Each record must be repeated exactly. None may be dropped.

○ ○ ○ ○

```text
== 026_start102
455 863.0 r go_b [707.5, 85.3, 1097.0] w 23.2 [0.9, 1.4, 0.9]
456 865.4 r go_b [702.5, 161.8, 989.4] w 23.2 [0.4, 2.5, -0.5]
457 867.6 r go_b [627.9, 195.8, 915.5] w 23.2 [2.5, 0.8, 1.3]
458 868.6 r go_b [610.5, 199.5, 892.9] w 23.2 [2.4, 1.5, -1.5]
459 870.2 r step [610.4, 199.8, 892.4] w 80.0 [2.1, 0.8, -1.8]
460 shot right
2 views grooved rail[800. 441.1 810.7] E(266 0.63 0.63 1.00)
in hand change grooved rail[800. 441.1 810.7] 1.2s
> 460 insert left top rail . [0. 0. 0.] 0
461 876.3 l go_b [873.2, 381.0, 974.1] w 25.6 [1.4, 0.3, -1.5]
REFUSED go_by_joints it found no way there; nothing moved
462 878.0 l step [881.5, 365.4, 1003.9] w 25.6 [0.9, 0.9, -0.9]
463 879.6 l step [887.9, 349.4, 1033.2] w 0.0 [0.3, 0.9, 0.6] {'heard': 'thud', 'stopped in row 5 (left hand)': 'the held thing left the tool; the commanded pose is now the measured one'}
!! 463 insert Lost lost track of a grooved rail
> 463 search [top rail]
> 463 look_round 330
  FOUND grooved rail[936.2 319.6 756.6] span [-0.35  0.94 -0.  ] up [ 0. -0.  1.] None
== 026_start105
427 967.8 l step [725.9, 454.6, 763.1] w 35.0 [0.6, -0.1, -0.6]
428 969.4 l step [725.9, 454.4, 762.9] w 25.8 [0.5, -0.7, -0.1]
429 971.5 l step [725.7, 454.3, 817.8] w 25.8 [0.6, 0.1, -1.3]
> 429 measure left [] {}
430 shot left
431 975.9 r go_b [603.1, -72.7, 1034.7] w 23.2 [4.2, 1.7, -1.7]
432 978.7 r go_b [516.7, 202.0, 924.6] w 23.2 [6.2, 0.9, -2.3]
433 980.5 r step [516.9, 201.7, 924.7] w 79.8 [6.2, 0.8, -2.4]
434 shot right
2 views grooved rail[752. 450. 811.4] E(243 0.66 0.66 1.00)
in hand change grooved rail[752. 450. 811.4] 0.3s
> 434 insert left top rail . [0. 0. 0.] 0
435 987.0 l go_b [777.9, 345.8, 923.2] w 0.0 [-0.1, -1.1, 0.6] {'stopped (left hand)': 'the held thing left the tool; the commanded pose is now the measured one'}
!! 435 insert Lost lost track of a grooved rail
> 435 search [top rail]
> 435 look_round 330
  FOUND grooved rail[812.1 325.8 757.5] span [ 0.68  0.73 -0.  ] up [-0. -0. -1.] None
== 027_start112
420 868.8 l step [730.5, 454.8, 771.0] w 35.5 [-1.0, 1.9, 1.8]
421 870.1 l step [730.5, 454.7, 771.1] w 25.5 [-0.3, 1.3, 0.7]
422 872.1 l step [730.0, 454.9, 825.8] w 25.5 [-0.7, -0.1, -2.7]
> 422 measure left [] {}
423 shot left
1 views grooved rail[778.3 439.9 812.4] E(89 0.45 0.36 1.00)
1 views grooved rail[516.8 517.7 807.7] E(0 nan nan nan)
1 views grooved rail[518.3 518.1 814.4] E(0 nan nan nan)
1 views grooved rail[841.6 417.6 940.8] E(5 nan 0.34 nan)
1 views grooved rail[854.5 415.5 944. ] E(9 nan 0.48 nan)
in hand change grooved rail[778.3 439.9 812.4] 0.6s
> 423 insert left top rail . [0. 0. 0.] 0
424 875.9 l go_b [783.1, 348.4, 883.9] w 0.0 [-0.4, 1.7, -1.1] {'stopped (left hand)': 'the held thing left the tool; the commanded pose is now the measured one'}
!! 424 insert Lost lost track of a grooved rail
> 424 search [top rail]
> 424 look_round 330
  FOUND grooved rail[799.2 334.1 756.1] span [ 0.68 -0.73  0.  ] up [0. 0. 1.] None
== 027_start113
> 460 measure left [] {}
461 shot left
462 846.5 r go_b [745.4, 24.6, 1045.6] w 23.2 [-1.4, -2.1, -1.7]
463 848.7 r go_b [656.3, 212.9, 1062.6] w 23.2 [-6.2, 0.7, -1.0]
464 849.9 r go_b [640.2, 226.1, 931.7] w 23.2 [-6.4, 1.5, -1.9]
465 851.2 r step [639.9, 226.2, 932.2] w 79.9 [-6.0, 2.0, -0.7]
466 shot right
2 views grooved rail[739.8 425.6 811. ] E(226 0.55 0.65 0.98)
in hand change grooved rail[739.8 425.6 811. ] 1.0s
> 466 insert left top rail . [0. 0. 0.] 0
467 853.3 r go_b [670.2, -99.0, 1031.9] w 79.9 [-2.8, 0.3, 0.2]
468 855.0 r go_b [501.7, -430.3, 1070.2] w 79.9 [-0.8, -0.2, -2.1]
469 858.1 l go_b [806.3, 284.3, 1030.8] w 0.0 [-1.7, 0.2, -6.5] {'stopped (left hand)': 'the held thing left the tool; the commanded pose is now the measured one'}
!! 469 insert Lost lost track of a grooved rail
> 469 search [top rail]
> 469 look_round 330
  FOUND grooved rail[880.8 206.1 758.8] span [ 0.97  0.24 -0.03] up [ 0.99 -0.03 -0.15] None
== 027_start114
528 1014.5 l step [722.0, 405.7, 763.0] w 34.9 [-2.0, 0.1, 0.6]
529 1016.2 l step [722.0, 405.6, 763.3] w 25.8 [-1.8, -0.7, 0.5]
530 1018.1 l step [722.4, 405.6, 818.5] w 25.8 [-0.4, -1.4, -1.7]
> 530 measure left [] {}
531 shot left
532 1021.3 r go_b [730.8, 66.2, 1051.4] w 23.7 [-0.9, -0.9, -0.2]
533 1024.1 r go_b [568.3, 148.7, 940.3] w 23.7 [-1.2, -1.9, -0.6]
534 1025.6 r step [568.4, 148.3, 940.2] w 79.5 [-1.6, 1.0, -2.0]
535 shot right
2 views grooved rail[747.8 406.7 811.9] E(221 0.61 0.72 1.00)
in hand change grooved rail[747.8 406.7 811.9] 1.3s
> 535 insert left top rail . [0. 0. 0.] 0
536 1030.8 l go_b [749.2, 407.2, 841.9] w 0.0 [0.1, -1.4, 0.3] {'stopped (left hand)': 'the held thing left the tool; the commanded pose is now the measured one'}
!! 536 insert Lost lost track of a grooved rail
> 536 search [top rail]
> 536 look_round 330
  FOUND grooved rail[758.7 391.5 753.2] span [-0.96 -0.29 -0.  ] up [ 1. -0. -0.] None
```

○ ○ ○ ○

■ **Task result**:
```text
== 026_start102
455 863.0 r go_b [707.5, 85.3, 1097.0] w 23.2 [0.9, 1.4, 0.9]
456 865.4 r go_b [702.5, 161.8, 989.4] w 23.2 [0.4, 2.5, -0.5]
457 867.6 r go_b [627.9, 195.8, 915.5] w 23.2 [2.5, 0.8, 1.3]
458 868.6 r go_b [610.5, 199.5, 892.9] w 23.2 [2.4, 1.5, -1.5]
459 870.2 r step [610.4, 199.8, 892.4] w 80.0 [2.1, 0.8, -1.8]
460 shot right
2 views grooved rail[800. 441.1 810.7] E(266 0.63 0.63 1.00)
in hand change grooved rail[800. 441.1 810.7] 1.2s
> 460 insert left top rail . [0. 0. 0.] 0
461 876.3 l go_b [873.2, 381.0, 974.1] w 25.6 [1.4, 0.3, -1.5]
REFUSED go_by_joints it found no way there; nothing moved
462 878.0 l step [881.5, 365.4, 1003.9] w 25.6 [0.9, 0.9, -0.9]
463 879.6 l step [887.9, 349.4, 1033.2] w 0.0 [0.3, 0.9, 0.6] {'heard': 'thud', 'stopped in row 5 (left hand)': 'the held thing left the tool; the commanded pose is now the measured one'}
!! 463 insert Lost lost track of a grooved rail
> 463 search [top rail]
> 463 look_round 330
  FOUND grooved rail[936.2 319.6 756.6] span [-0.35  0.94 -0.  ] up [ 0. -0.  1.] None
== 026_start105
427 967.8 l step [725.9, 454.6, 763.1] w 35.0 [0.6, -0.1, -0.6]
428 969.4 l step [725.9, 454.4, 762.9] w 25.8 [0.5, -0.7, -0.1]
429 971.5 l step [725.7, 454.3, 817.8] w 25.8 [0.6, 0.1, -1.3]
> 429 measure left [] {}
430 shot left
431 975.9 r go_b [603.1, -72.7, 1034.7] w 23.2 [4.2, 1.7, -1.7]
432 978.7 r go_b [516.7, 202.0, 924.6] w 23.2 [6.2, 0.9, -2.3]
433 980.5 r step [516.9, 201.7, 924.7] w 79.8 [6.2, 0.8, -2.4]
434 shot right
2 views grooved rail[752. 450. 811.4] E(243 0.66 0.66 1.00)
in hand change grooved rail[752. 450. 811.4] 0.3s
> 434 insert left top rail . [0. 0. 0.] 0
435 987.0 l go_b [777.9, 345.8, 923.2] w 0.0 [-0.1, -1.1, 0.6] {'stopped (left hand)': 'the held thing left the tool; the commanded pose is now the measured one'}
!! 435 insert Lost lost track of a grooved rail
> 435 search [top rail]
> 435 look_round 330
  FOUND grooved rail[812.1 325.8 757.5] span [ 0.68  0.73 -0.  ] up [-0. -0. -1.] None
== 027_start112
420 868.8 l step [730.5, 454.8, 771.0] w 35.5 [-1.0, 1.9, 1.8]
421 870.1 l step [730.5, 454.7, 771.1] w 25.5 [-0.3, 1.3, 0.7]
422 872.1 l step [730.0, 454.9, 825.8] w 25.5 [-0.7, -0.1, -2.7]
> 422 measure left [] {}
423 shot left
1 views grooved rail[778.3 439.9 812.4] E(89 0.45 0.36 1.00)
1 views grooved rail[516.8 517.7 807.7] E(0 nan nan nan)
1 views grooved rail[518.3 518.1 814.4] E(0 nan nan nan)
1 views grooved rail[841.6 417.6 940.8] E(5 nan 0.34 nan)
1 views grooved rail[854.5 415.5 944. ] E(9 nan 0.48 nan)
in hand change grooved rail[778.3 439.9 812.4] 0.6s
> 423 insert left top rail . [0. 0. 0.] 0
424 875.9 l go_b [783.1, 348.4, 883.9] w 0.0 [-0.4, 1.7, -1.1] {'stopped (left hand)': 'the held thing left the tool; the commanded pose is now the measured one'}
!! 424 insert Lost lost track of a grooved rail
> 424 search [top rail]
> 424 look_round 330
  FOUND grooved rail[799.2 334.1 756.1] span [ 0.68 -0.73  0.  ] up [0. 0. 1.] None
== 027_start113
> 460 measure left [] {}
461 shot left
462 846.5 r go_b [745.4, 24.6, 1045.6] w 23.2 [-1.4, -2.1, -1.7]
463 848.7 r go_b [656.3, 212.9, 1062.6] w 23.2 [-6.2, 0.7, -1.0]
464 849.9 r go_b [640.2, 226.1, 931.7] w 23.2 [-6.4, 1.5, -1.9]
465 851.2 r step [639.9, 226.2, 932.2] w 79.9 [-6.0, 2.0, -0.7]
466 shot right
2 views grooved rail[739.8 425.6 811. ] E(226 0.55 0.65 0.98)
in hand change grooved rail[739.8 425.6 811. ] 1.0s
> 466 insert left top rail . [0. 0. 0.] 0
467 853.3 r go_b [670.2, -99.0, 1031.9] w 79.9 [-2.8, 0.3, 0.2]
468 855.0 r go_b [501.7, -430.3, 1070.2] w 79.9 [-0.8, -0.2, -2.1]
469 858.1 l go_b [806.3, 284.3, 1030.8] w 0.0 [-1.7, 0.2, -6.5] {'stopped (left hand)': 'the held thing left the tool; the commanded pose is now the measured one'}
!! 469 insert Lost lost track of a grooved rail
> 469 search [top rail]
> 469 look_round 330
  FOUND grooved rail[880.8 206.1 758.8] span [ 0.97  0.24 -0.03] up [ 0.99 -0.03 -0.15] None
== 027_start114
528 1014.5 l step [722.0, 405.7, 763.0] w 34.9 [-2.0, 0.1, 0.6]
529 1016.2 l step [722.0, 405.6, 763.3] w 25.8 [-1.8, -0.7, 0.5]
530 1018.1 l step [722.4, 405.6, 818.5] w 25.8 [-0.4, -1.4, -1.7]
> 530 measure left [] {}
531 shot left
532 1021.3 r go_b [730.8, 66.2, 1051.4] w 23.7 [-0.9, -0.9, -0.2]
533 1024.1 r go_b [568.3, 148.7, 940.3] w 23.7 [-1.2, -1.9, -0.6]
534 1025.6 r step [568.4, 148.3, 940.2] w 79.5 [-1.6, 1.0, -2.0]
535 shot right
2 views grooved rail[747.8 406.7 811.9] E(221 0.61 0.72 1.00)
in hand change grooved rail[747.8 406.7 811.9] 1.3s
> 535 insert left top rail . [0. 0. 0.] 0
536 1030.8 l go_b [749.2, 407.2, 841.9] w 0.0 [0.1, -1.4, 0.3] {'stopped (left hand)': 'the held thing left the tool; the commanded pose is now the measured one'}
!! 536 insert Lost lost track of a grooved rail
> 536 search [top rail]
> 536 look_round 330
  FOUND grooved rail[758.7 391.5 753.2] span [-0.96 -0.29 -0.  ] up [ 1. -0. -0.] None
```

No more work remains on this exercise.